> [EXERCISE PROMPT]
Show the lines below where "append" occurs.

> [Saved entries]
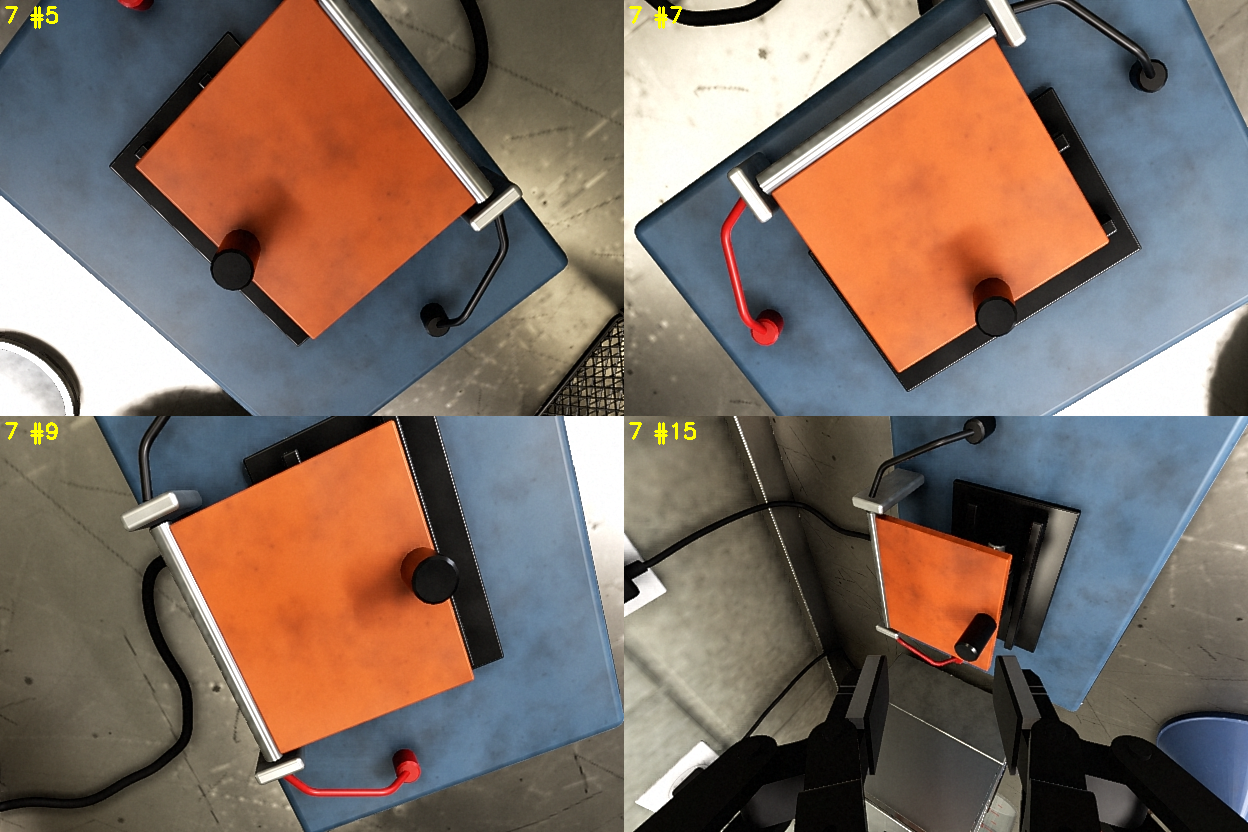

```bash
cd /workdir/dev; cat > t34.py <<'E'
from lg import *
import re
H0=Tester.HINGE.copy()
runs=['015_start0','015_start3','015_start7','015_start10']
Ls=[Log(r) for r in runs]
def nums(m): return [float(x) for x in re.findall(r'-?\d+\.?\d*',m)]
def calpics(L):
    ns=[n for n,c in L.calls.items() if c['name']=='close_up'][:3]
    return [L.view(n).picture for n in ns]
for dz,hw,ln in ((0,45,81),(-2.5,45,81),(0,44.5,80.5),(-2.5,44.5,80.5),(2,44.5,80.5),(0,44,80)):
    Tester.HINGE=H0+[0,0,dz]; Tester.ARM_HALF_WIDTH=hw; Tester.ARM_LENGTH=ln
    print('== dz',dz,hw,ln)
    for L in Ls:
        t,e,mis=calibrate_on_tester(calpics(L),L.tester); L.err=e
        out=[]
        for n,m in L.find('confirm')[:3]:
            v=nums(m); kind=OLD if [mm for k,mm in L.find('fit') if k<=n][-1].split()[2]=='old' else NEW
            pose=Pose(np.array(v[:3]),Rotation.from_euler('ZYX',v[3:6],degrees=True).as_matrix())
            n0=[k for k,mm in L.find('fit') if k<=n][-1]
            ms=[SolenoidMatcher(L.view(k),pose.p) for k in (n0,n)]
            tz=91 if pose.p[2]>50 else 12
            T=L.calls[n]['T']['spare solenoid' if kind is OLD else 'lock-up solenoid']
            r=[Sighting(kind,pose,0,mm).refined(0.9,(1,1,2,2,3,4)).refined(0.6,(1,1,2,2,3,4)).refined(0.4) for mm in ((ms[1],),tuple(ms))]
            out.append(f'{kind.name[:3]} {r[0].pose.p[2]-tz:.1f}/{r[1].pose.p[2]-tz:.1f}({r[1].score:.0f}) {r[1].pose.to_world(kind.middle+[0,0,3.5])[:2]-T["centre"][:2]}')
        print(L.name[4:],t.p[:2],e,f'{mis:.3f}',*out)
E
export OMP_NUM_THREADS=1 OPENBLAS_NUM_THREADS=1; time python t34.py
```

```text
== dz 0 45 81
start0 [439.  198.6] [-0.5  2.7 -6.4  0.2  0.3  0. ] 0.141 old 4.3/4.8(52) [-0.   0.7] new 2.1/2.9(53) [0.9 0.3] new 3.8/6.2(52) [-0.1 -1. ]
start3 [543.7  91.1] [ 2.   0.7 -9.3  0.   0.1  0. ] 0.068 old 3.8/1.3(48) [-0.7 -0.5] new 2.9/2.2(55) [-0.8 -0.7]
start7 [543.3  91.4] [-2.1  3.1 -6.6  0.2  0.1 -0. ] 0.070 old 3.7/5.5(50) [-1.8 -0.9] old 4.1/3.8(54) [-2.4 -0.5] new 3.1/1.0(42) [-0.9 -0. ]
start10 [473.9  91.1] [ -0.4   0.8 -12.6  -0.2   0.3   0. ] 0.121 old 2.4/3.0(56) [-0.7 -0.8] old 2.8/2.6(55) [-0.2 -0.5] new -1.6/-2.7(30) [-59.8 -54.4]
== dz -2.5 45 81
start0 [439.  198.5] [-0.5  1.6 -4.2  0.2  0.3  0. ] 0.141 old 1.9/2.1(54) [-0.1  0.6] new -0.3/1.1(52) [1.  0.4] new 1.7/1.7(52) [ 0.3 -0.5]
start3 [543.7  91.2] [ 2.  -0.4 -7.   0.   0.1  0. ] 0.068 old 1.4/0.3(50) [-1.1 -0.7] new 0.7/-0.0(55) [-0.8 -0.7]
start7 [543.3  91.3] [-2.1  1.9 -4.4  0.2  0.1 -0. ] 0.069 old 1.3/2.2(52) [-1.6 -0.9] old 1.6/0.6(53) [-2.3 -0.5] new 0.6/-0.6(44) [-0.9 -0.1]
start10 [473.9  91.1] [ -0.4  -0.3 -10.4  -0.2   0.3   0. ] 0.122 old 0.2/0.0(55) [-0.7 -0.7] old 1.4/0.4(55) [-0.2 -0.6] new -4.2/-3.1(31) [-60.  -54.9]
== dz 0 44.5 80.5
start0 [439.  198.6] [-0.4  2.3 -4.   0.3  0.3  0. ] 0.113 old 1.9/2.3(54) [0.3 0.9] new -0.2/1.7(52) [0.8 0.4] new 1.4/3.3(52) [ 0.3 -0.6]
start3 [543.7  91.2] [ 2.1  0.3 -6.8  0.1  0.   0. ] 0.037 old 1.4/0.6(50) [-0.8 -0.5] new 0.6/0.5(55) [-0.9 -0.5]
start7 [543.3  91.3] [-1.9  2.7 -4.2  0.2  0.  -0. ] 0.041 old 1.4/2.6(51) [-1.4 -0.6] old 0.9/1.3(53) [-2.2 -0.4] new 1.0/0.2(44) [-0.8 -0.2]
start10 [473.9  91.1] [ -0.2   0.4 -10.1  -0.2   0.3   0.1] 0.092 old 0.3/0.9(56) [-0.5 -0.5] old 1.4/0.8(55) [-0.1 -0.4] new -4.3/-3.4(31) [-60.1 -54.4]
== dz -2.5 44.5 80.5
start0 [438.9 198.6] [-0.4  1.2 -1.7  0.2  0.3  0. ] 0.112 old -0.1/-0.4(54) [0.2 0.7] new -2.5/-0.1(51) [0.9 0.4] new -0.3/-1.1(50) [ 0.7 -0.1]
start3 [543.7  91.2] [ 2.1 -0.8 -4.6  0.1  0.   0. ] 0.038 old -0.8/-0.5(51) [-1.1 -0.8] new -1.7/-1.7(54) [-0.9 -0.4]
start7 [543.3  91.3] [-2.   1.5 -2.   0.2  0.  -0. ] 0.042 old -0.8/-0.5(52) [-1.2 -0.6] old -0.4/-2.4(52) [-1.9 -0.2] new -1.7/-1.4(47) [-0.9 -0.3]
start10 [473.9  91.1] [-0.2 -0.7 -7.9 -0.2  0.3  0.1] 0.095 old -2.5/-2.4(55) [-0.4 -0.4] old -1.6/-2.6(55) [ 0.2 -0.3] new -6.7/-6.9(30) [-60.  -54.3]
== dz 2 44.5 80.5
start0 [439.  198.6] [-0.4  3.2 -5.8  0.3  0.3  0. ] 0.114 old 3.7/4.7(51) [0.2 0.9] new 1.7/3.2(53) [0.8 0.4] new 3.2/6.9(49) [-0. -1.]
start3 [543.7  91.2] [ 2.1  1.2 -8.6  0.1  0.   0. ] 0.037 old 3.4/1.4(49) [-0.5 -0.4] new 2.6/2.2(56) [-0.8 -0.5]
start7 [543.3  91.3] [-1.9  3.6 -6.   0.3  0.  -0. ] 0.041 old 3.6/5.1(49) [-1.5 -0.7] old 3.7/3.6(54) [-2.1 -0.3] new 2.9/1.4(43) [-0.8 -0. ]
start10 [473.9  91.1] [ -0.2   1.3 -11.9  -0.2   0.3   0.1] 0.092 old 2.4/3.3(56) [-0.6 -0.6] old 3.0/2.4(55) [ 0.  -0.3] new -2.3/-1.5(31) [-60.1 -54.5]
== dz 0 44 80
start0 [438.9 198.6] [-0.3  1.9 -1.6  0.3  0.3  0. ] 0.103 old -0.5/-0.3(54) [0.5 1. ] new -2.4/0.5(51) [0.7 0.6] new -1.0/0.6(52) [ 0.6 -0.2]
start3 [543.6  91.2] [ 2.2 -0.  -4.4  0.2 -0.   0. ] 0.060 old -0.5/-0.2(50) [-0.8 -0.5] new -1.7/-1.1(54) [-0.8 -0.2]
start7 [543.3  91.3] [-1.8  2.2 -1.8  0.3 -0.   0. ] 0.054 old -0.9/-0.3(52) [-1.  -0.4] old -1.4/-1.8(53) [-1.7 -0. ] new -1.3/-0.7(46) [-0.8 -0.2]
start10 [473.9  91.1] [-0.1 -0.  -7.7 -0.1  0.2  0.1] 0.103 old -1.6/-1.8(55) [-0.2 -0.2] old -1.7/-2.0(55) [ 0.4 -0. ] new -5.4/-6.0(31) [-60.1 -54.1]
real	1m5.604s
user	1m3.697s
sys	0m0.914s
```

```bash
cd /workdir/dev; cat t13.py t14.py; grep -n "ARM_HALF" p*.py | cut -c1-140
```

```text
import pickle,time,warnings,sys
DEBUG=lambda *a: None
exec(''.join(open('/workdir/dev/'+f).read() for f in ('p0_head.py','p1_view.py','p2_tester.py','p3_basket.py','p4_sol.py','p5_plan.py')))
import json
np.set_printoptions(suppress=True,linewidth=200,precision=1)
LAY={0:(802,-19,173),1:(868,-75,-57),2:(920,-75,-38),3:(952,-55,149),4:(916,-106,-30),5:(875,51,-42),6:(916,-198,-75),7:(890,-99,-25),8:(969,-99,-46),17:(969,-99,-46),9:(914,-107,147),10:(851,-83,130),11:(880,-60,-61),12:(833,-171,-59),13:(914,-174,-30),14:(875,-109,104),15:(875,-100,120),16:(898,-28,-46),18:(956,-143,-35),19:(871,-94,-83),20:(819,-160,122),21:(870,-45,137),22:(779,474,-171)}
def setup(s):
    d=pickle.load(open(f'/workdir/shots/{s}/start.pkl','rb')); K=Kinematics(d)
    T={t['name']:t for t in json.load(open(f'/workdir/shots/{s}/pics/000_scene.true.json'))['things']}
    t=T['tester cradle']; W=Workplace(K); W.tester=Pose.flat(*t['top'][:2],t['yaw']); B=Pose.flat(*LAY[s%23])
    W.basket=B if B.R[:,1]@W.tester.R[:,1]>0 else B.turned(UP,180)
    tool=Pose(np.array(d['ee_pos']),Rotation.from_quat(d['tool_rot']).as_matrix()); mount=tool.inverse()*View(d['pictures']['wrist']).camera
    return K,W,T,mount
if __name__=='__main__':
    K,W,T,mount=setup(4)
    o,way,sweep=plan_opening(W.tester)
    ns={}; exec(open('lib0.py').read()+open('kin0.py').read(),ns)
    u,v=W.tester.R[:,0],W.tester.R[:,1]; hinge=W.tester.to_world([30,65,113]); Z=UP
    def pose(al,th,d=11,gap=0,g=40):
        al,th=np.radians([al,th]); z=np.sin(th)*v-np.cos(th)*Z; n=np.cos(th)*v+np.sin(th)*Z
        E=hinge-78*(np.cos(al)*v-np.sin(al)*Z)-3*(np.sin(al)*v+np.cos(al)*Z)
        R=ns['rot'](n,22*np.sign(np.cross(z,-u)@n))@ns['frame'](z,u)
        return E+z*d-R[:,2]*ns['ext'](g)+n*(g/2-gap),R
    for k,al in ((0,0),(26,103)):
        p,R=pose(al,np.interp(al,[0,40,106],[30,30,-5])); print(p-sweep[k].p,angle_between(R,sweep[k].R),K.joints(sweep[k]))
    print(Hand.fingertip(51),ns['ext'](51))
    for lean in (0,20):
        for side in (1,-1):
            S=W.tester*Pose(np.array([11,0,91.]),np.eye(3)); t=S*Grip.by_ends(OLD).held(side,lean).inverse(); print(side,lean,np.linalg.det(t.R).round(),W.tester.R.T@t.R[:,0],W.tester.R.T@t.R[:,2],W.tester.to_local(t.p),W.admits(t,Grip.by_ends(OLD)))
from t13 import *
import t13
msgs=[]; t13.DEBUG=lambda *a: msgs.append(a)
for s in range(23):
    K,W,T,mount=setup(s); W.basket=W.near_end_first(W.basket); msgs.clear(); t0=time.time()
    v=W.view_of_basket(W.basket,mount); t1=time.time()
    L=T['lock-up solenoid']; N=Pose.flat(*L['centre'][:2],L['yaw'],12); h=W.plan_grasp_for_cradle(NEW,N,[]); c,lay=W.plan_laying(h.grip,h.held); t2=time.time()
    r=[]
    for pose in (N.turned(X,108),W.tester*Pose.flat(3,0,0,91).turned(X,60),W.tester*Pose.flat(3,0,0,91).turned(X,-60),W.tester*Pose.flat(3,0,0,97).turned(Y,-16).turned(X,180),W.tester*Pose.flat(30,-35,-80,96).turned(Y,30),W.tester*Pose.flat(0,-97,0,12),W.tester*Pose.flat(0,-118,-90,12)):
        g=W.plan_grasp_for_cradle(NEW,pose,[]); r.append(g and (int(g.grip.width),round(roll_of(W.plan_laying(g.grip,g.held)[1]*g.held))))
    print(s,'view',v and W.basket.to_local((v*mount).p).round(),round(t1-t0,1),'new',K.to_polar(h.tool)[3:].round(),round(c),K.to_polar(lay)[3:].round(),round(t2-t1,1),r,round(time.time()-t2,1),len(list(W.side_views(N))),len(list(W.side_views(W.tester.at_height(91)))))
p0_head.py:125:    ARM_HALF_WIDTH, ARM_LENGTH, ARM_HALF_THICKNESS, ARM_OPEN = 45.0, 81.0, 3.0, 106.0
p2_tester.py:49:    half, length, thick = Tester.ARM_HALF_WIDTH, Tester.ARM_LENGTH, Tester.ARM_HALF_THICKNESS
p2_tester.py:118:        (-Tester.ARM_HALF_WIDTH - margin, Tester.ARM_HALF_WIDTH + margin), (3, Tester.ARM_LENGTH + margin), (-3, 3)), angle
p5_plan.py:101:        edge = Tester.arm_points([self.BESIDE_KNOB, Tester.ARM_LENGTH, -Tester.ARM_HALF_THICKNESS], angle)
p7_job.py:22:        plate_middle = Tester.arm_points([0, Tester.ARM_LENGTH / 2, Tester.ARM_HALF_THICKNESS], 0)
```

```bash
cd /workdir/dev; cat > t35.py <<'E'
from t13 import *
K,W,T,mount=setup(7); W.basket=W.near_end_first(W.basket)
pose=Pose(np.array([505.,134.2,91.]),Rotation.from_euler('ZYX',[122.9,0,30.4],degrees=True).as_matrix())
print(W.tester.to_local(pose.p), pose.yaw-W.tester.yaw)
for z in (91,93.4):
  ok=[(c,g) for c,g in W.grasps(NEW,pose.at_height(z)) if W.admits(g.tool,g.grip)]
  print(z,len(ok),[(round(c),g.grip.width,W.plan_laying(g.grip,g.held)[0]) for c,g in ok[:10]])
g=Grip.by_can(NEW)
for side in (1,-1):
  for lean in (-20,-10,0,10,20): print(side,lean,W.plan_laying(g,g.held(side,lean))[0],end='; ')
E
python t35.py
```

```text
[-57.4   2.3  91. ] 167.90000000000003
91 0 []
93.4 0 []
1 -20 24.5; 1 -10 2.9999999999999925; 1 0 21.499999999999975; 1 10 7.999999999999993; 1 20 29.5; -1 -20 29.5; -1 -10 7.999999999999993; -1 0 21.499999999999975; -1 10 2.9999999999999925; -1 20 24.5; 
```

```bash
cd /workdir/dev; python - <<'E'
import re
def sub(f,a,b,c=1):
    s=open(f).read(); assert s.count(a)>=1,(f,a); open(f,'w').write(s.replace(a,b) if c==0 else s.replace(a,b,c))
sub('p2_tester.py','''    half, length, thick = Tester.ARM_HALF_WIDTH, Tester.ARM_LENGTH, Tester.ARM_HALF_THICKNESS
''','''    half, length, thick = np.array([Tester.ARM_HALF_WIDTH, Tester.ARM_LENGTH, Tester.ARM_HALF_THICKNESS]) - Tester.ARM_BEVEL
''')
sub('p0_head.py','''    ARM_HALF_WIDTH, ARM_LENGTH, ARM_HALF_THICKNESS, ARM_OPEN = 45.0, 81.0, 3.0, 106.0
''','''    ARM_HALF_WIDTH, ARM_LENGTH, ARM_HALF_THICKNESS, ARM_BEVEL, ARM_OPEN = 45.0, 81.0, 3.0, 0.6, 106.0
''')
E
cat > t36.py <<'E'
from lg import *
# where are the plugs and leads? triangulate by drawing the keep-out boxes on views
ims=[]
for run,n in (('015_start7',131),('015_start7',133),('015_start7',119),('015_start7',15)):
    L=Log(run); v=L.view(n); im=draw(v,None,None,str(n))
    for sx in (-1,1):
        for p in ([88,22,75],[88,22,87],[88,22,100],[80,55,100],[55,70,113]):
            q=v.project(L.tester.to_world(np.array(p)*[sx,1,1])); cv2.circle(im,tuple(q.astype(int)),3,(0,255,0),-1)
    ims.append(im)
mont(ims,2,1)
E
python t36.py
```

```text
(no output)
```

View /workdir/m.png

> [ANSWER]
            out.append(f'{kind.name[:3]} {r[0].pose.p[2]-tz:.1f}/{r[1].pose.p[2]-tz:.1f}({r[1].score:.0f}) {r[1].pose.to_world(kind.middle+[0,0,3.5])[:2]-T["centre"][:2]}')
msgs=[]; t13.DEBUG=lambda *a: msgs.append(a)
        g=W.plan_grasp_for_cradle(NEW,pose,[]); r.append(g and (int(g.grip.width),round(roll_of(W.plan_laying(g.grip,g.held)[1]*g.held))))
    ims.append(im)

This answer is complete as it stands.